The Girl He Used to Know (Page 4)

“Sure.” She takes a step toward the doorway, hesitating when she sees the size of the crowd packed tightly inside the small coffee shop. She picked the venue, but I’m the one who chose the time and maybe she would have preferred to meet earlier or later to avoid the rush. If memory serves, this particular location has a spacious outdoor patio, so maybe it doesn’t matter. Instinctively, I stretch my hand toward her lower back to guide her, but at the last minute I pull it away. I used to be one of the few people whose touch Annika could tolerate. In time she grew to love the feeling of my arms around her, my body becoming her own personal security blanket.

But that was years ago.

Slowly, we make our way to the counter and place our orders. In college, she would have asked for juice, but today we both order iced coffee.

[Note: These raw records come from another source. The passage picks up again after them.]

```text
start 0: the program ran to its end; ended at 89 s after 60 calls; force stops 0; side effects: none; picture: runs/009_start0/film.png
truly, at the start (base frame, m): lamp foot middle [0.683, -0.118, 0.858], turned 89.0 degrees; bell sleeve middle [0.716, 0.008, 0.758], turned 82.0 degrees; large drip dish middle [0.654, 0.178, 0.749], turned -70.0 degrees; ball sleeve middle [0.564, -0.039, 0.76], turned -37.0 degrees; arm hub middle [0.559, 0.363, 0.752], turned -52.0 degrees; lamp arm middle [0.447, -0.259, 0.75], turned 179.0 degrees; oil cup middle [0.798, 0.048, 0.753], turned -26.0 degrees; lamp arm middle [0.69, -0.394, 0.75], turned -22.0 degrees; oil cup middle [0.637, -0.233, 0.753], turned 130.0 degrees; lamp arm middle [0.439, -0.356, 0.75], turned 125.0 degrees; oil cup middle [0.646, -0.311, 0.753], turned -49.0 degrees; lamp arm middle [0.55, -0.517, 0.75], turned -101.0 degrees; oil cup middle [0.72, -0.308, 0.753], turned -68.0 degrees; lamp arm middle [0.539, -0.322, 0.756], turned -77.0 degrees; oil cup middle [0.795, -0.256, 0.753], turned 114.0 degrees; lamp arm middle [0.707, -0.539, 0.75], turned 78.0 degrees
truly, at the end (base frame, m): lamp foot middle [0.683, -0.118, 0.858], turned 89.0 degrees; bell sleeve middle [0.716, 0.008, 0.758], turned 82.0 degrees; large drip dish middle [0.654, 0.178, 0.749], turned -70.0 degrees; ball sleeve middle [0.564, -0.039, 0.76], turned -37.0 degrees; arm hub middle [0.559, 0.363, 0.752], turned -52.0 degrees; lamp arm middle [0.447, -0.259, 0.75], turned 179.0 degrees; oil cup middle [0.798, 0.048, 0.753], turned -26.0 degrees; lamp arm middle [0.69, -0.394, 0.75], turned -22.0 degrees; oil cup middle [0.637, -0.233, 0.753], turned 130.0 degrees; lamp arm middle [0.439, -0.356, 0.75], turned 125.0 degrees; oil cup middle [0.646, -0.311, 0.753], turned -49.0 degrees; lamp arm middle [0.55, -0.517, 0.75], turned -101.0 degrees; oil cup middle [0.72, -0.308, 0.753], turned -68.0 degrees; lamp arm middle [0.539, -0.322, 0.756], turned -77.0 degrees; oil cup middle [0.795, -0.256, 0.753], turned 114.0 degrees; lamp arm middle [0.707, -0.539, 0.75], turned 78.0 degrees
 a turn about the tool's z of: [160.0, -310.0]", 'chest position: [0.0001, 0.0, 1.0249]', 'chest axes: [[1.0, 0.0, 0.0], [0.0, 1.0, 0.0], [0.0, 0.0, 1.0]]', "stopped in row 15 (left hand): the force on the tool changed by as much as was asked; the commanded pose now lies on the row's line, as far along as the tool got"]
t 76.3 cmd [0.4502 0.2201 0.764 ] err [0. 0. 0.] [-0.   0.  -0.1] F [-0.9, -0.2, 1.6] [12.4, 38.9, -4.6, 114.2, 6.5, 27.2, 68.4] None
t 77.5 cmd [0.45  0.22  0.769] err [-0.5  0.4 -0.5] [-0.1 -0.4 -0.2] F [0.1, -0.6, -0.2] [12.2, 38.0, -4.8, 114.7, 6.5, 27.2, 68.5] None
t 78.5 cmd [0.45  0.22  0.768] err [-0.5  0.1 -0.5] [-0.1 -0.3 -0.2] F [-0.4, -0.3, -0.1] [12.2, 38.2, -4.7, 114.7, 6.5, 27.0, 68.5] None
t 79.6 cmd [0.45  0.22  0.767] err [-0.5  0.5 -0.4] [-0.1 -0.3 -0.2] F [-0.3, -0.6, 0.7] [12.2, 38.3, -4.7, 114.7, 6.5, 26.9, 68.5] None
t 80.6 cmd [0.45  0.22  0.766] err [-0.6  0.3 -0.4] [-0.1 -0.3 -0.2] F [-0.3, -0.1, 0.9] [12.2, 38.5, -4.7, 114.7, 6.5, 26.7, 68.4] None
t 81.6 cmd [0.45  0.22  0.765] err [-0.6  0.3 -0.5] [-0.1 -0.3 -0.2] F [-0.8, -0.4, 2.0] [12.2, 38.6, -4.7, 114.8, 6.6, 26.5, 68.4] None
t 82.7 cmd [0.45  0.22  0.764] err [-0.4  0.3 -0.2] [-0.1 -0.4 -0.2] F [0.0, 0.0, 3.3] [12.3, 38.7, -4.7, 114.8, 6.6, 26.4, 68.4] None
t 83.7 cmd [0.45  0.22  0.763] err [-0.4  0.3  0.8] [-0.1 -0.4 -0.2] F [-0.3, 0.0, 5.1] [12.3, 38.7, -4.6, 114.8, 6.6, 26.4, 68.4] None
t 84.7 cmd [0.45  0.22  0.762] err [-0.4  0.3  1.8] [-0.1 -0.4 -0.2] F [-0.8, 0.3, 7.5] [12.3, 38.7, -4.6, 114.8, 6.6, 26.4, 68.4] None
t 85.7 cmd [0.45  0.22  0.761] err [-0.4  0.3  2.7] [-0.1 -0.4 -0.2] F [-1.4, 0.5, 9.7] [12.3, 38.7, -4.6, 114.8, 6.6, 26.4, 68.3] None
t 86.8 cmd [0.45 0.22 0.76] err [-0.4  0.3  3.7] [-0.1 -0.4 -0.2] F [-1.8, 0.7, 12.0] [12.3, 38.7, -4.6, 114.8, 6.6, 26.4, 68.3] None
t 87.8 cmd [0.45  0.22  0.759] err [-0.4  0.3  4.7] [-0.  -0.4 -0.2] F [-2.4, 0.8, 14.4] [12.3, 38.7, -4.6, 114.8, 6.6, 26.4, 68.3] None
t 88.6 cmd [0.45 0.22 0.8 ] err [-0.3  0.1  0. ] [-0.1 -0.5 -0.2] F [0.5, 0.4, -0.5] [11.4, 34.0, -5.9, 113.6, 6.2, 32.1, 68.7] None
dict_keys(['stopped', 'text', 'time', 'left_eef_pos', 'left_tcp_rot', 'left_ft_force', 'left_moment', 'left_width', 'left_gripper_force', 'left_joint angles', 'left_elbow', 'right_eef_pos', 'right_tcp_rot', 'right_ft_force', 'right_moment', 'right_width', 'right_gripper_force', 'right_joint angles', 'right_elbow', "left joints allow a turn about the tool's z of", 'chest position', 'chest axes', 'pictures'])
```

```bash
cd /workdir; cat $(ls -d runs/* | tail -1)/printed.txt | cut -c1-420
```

“Have you eaten breakfast yet?” I ask, pointing toward the pastry case.

“No. I mean I didn’t know if you’d already eaten so I ate a little but not really enough to count as a full breakfast, but I’m not hungry now.”

* * *

As the words tumble from her mouth, she looks down at her shoes, over my shoulder, toward the barista. Anywhere but at me. I don’t mind. Annika’s mannerisms are like slipping into a comfortable pair of shoes, and though I feel bad admitting it, even to myself, her nervousness has always made me feel at ease.

I try to pay, but she won’t let me. “Is it okay if we sit outside?” she asks.

“Sure.” We sit down at a table shaded by a large umbrella. “You look great, Annika. I should have told you the other day.”

She flushes slightly. “Thanks. So do you.”

It’s instantly cooler due to the umbrella, and the color on Annika’s cheeks fades away. When I lift my glass to put the straw in my mouth, she tracks the movement of my left hand and it takes me a second to realize she’s checking for a wedding ring.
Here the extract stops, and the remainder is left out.